At last month's conference of the Society for the Preservation of Bluegrass Music in America (SPBGMA), I had the pleasure of meeting and spending time with Barbara Martin Stephens, who has recently published a memoir about her life with Jimmy Martin, known as "The King of Bluegrass," called Don't Give Your Heart to a Rambler.
The book is in turns a work of love, a confessional, and an unblinking look at her tumultuous life with Martin. She describes meeting Jimmy when she was still a teenager, but already widowed. Her first husband, the father of her son Michael, had been killed in the Korean War. She describes her attraction to Martin as an "addiction." Even when she knew how volatile he was, she kept returning to him through her whole life.
The life they shared was characterized by his drinking and womanizing. Even though she was working, he controlled all their money, becoming angry if she spent anything on herself without permission. Though her education stopped with her marriage, she has managed to move through a number of successful careers. In fact, she was one of the first female music booking agents, lining up engagements for Jimmy and for other acts as well.
The story moves from such everyday details of her life as learning to cook to the harrowing attempts to escape from Jimmy's physical and mental abuse, resulting in losing her children to him.
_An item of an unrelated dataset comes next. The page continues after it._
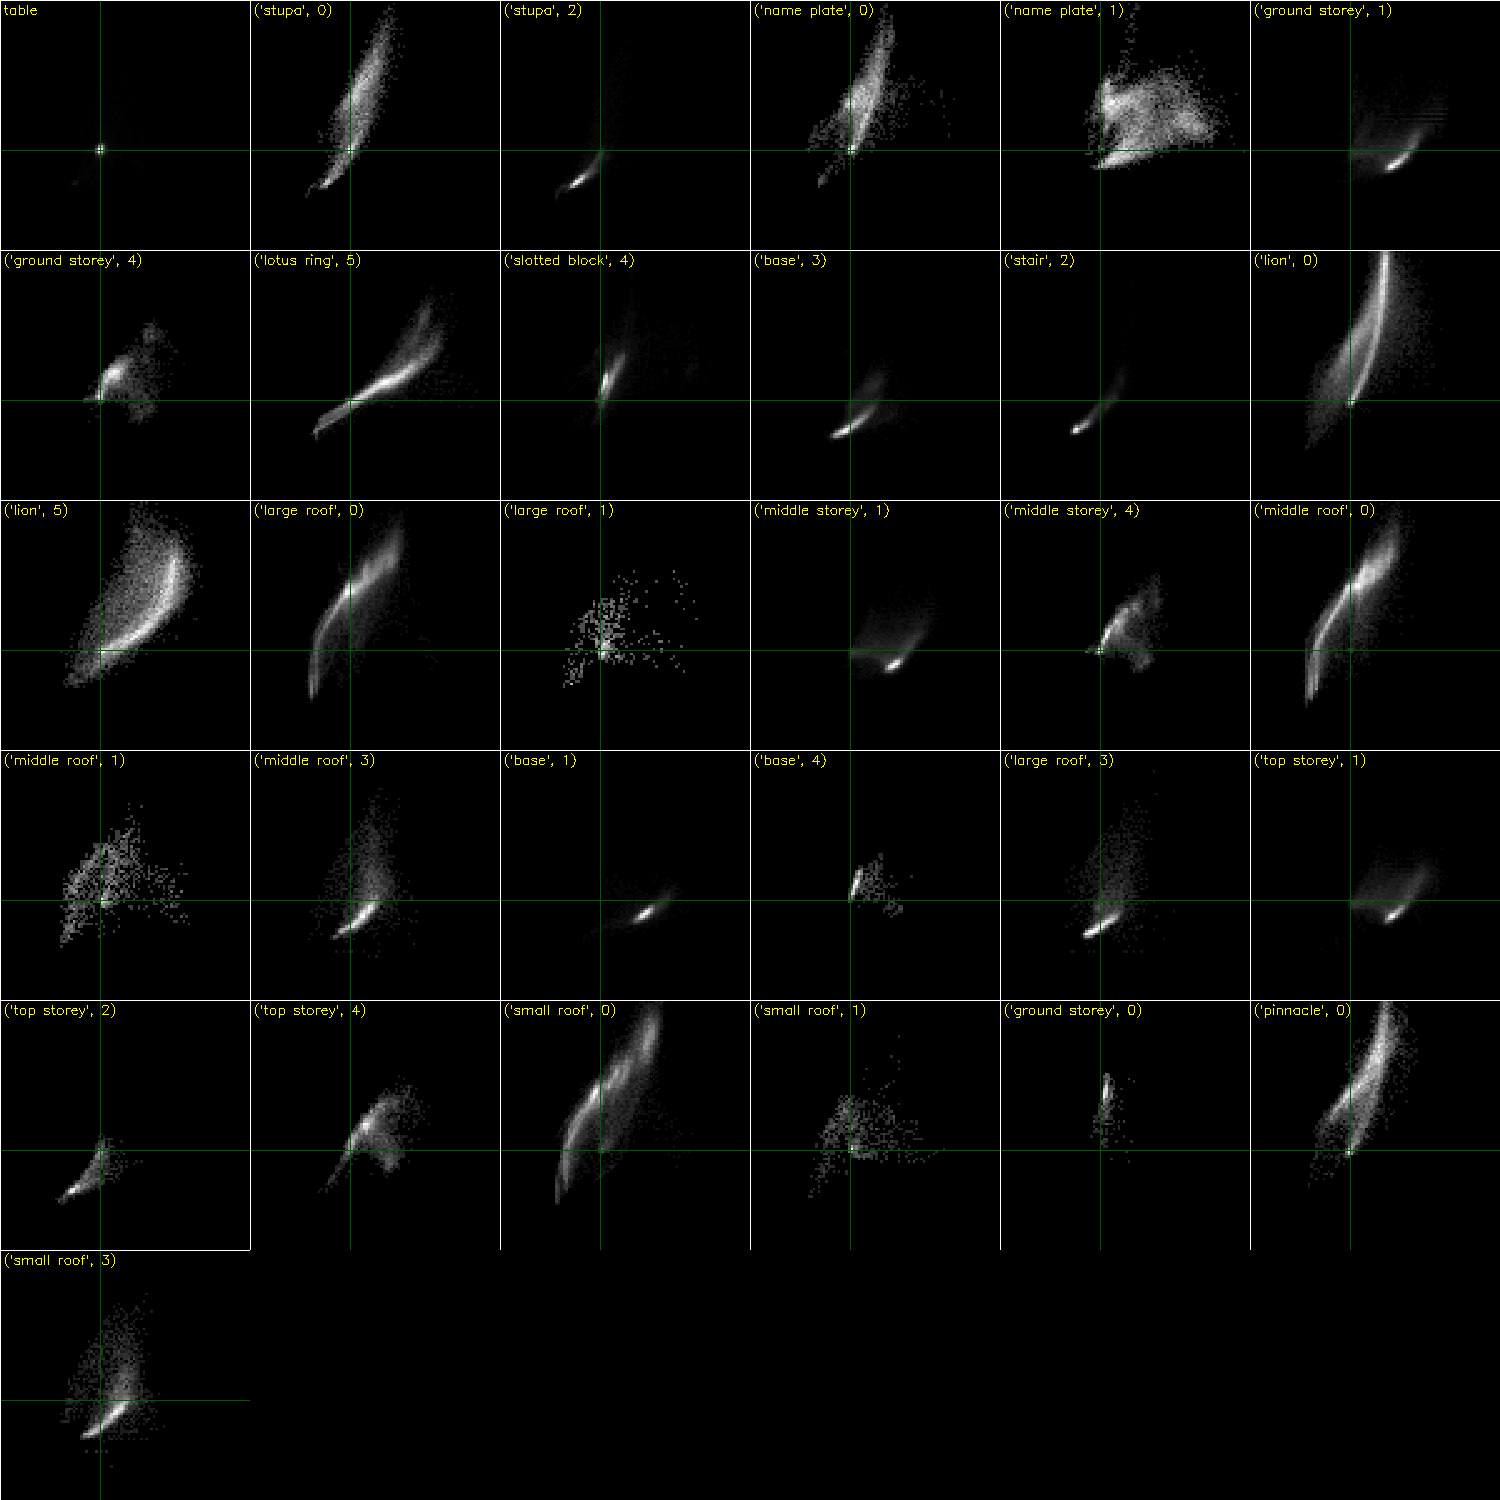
A high point in her story is her eventual reunion with their four children and with the son from her previous marriage he would not allow to live with them.
The story Barbara Martin Stephens tells could be the story of any woman who has endured an abusive relationship and lived to tell about it, except that hers is star-studded. Beginning with Jimmy's revolving cast of band members, readers rub shoulders with J.D. Crowe, the Osborne Brothers, Patsy Cline, Johnny and June Carter Cash, Merle Haggard, Earl and Louise Scruggs, and more. They aren't appearing on stage through most of this narrative, however; they are in kitchens, in cafes, and at wakes. I suspect quite a few copies of the book will be sold to those living whose names are mentioned in its page.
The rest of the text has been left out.